Le film doit beaucoup à l’Association d'aide aux victimes et aux organisations confrontées aux suicides et dépressions professionnels (ASD-Pro), fondée en 2008 par Michel Lallier, syndicaliste, Dominique Huez, médecin du travail, et Frédérique Guillon, ergonome et psychologue du travail sur le site nucléaire de Chinon (Indre-et-Loire). « Nous avions été confrontés deux ans plus tôt à une série de suicides qui a mené à la prise de conscience d’une double peine, explique Frédérique Guillon. A la souffrance professionnelle, s’ajoute le déni qu’oppose l’entreprise de tout lien avec le travail. » En outre, l’association souhaitait sortir de l’impasse du harcèlement moral entre individus : « Nous préférons parler de souffrance organisationnelle ou institutionnelle et nous la montrons, poursuit Frédérique Guillon. Elle est souvent suivie d’une souffrance administrative dès lors que les victimes veulent la faire valoir. »
Harcèlement institutionnel
L’association, qui reçoit chaque année une quarantaine de demandes d’accompagnement, s’est portée partie civile au procès France Télécom qui a consacré la notion de « harcèlement moral institutionnel », à la suite notamment de dix-neuf suicides ayant eu lieu entre 2007 et 2010. « Nous dénoncions les dénégations de cette entreprise qui s’est efforcée de rendre invisibles les conséquences de sa politique organisationnelle sur la santé mentale des agents, et la justice nous a donné raison », précise Frédérique Guillon.
Les indemnités versées à la suite de la reconnaissance du préjudice ont permis à ASD-Pro de financer ce documentaire de 82 minutes. « Il vise à montrer le déni des directions, aussi bien des administrations que des entreprises, ainsi que la dynamique d’action des victimes et de leurs ayants droit.
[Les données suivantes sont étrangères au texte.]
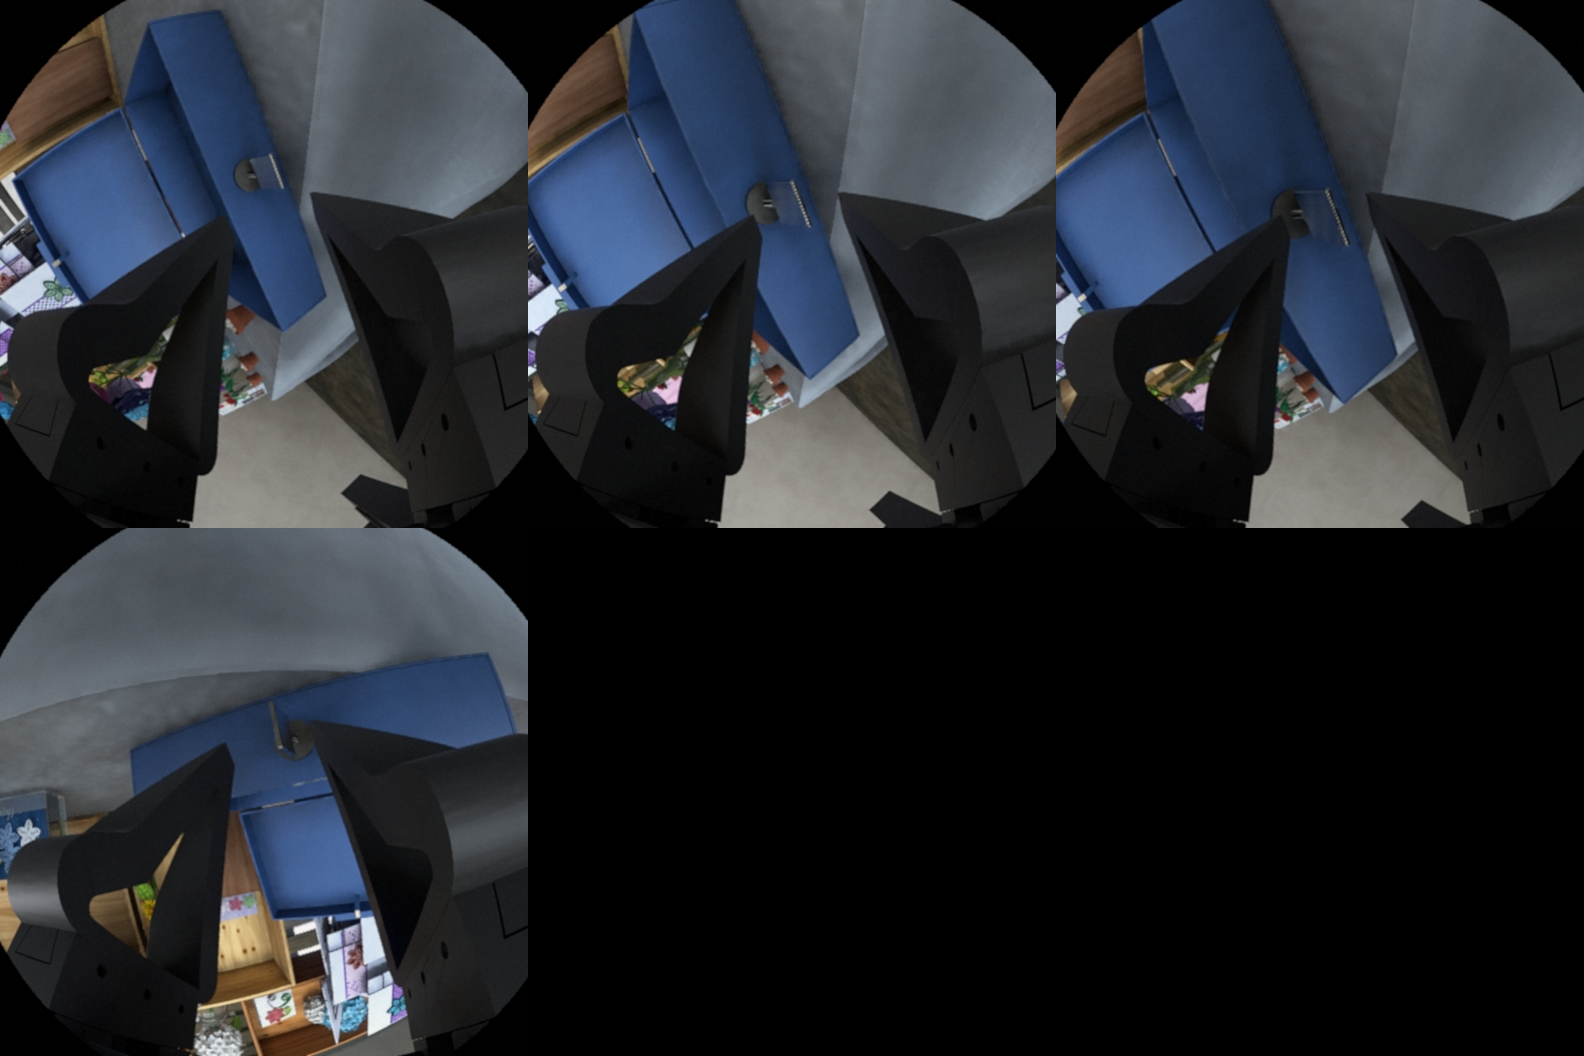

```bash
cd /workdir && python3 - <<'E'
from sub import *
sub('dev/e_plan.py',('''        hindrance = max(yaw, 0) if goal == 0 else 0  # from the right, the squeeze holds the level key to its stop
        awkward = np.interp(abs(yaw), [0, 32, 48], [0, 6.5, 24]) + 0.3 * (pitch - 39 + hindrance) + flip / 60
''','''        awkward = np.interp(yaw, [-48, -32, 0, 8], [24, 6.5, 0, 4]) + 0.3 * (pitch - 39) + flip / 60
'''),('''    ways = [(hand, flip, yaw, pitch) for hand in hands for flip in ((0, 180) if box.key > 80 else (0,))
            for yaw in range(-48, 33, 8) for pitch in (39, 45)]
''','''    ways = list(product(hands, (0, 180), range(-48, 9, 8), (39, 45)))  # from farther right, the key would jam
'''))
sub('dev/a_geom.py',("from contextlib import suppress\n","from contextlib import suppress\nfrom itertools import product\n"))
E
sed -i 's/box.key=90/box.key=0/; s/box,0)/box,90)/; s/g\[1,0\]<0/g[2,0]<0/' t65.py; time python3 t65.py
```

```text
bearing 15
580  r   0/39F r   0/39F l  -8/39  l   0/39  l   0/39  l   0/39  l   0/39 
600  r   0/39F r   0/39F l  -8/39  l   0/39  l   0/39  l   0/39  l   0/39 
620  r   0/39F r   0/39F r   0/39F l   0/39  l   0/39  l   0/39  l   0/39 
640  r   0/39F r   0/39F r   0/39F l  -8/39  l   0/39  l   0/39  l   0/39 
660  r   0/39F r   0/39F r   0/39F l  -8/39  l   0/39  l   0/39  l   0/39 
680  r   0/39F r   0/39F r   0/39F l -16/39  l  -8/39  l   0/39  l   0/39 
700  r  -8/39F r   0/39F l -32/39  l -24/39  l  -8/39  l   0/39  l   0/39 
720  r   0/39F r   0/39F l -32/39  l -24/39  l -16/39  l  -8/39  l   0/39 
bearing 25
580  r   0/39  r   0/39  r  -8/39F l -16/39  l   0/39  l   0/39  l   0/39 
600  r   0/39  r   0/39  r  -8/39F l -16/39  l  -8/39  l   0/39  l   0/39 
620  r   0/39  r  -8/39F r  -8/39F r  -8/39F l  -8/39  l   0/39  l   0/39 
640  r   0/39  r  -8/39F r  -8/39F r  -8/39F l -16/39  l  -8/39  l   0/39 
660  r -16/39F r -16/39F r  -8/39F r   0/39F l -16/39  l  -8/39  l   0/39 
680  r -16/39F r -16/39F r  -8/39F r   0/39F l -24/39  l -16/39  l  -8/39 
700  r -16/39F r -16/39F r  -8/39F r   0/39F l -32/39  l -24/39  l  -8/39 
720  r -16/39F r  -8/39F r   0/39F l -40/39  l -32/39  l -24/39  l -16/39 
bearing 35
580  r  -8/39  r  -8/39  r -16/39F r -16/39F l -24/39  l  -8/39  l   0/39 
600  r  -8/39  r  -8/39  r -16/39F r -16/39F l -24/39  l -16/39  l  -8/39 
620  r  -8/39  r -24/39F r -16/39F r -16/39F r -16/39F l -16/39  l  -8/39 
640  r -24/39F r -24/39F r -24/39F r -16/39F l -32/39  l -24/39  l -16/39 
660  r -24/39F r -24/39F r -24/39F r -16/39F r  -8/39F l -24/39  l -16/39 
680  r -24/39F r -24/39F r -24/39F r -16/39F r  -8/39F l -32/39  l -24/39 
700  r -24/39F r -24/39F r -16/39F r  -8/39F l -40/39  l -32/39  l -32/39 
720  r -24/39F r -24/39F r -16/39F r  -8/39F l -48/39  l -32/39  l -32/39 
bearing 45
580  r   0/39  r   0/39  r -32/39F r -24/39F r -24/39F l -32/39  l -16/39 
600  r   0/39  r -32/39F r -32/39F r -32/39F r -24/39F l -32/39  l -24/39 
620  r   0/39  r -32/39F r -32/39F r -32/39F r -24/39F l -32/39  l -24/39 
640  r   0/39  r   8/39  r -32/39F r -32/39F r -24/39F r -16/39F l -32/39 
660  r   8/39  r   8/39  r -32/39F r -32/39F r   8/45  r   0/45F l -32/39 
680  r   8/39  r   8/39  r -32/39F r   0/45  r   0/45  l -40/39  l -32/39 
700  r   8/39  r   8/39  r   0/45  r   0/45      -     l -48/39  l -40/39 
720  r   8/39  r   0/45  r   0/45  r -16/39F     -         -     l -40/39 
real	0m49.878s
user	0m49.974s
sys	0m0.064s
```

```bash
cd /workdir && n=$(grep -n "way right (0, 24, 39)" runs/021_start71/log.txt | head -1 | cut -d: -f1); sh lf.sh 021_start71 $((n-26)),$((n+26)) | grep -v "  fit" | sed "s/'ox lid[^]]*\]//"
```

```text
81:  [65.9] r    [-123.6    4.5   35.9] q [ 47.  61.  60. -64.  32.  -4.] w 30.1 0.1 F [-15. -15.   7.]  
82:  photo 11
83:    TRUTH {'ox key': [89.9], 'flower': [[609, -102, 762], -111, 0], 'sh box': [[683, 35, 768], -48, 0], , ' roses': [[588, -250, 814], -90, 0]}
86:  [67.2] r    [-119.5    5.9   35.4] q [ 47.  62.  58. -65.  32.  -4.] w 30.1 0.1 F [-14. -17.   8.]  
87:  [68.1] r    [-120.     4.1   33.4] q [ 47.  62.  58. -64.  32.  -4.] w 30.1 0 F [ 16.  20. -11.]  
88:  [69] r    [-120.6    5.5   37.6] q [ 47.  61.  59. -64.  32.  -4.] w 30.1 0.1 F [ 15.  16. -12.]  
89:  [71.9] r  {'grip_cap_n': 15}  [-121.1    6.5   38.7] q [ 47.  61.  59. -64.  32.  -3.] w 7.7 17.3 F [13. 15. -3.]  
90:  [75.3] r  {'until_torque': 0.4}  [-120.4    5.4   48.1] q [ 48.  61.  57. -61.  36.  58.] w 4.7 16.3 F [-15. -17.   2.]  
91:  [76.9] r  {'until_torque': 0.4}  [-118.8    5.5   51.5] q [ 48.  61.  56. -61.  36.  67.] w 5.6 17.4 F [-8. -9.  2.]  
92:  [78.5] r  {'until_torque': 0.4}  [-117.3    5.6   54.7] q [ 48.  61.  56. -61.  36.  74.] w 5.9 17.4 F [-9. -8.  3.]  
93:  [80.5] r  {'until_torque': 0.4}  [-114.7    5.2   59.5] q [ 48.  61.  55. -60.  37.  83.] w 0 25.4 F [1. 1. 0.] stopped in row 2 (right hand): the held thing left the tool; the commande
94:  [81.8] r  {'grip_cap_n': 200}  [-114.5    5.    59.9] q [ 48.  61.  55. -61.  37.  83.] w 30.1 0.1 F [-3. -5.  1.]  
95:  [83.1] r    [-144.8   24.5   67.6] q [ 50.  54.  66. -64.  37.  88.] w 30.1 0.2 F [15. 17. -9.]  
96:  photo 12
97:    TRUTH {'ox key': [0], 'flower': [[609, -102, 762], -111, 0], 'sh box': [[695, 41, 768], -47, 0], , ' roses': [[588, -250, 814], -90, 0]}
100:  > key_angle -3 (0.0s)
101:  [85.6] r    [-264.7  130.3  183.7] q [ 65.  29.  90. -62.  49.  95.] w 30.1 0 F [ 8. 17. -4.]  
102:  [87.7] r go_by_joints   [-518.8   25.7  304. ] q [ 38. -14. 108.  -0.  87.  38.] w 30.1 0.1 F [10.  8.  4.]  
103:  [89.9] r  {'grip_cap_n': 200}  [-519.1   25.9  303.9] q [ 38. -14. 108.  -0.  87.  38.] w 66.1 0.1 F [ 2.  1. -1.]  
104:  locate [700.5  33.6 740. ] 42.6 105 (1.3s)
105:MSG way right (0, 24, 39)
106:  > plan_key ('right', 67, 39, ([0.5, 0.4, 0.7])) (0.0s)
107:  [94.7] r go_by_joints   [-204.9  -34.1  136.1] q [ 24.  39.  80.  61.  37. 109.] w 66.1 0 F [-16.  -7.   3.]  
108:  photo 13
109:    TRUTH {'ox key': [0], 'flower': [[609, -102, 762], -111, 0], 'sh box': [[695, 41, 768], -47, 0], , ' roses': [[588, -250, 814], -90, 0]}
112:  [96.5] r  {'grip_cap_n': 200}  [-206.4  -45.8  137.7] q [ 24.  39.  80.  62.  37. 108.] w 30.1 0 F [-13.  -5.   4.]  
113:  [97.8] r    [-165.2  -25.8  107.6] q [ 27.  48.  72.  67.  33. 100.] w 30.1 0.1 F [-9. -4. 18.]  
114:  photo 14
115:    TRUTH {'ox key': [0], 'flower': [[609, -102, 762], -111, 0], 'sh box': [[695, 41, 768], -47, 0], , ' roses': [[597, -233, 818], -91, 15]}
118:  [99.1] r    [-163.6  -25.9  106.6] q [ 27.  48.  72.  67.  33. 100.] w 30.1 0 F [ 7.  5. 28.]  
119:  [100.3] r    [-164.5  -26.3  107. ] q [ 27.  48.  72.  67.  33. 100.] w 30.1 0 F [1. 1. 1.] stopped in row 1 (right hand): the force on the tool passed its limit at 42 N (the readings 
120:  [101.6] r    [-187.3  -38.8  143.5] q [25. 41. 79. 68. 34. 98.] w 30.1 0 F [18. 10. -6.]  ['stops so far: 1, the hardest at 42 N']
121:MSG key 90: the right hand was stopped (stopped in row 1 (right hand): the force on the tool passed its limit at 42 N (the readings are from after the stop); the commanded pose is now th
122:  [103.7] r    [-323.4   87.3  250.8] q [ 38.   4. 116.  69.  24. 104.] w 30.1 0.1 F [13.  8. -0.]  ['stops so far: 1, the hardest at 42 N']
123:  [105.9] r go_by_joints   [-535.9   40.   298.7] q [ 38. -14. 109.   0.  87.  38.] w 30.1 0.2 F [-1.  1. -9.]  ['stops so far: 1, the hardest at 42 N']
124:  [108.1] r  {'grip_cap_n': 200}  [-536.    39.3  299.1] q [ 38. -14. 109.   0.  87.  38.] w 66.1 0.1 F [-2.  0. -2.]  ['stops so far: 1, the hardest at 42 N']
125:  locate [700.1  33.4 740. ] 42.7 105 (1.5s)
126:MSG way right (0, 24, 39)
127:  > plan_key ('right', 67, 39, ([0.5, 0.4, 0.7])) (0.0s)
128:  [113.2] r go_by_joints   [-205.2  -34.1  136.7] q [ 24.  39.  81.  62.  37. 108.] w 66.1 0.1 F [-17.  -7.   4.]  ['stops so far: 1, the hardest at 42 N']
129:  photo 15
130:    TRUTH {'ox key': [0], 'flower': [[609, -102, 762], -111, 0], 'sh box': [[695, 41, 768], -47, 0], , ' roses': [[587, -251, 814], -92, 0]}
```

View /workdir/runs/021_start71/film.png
Il y a un contraste percutant entre des situations où il existe un soutien – par exemple, les parents de Lauriane, accompagnés par un syndicat, qui ont obtenu la reconnaissance de l’imputabilité au service de son suicide – et celles où il est absent », poursuit Frédérique Guillon. L’association espère ouvrir le débat, notamment avec les syndicats : car ces situations qui peuvent être perçues comme individuelles, voire personnelles, révèlent des problèmes organisationnels, par conséquent collectifs. Les condamnations des dirigeants de France Télécom n’ont pas suffi pour que des leçons en soient tirées en matière de prévention des risques, chez Orange ou ailleurs. « Mais il est désormais possible de porter plainte pour harcèlement institutionnel, un chef d’accusation qui ouvre la voie à une investigation », souligne Frédérique Guillon.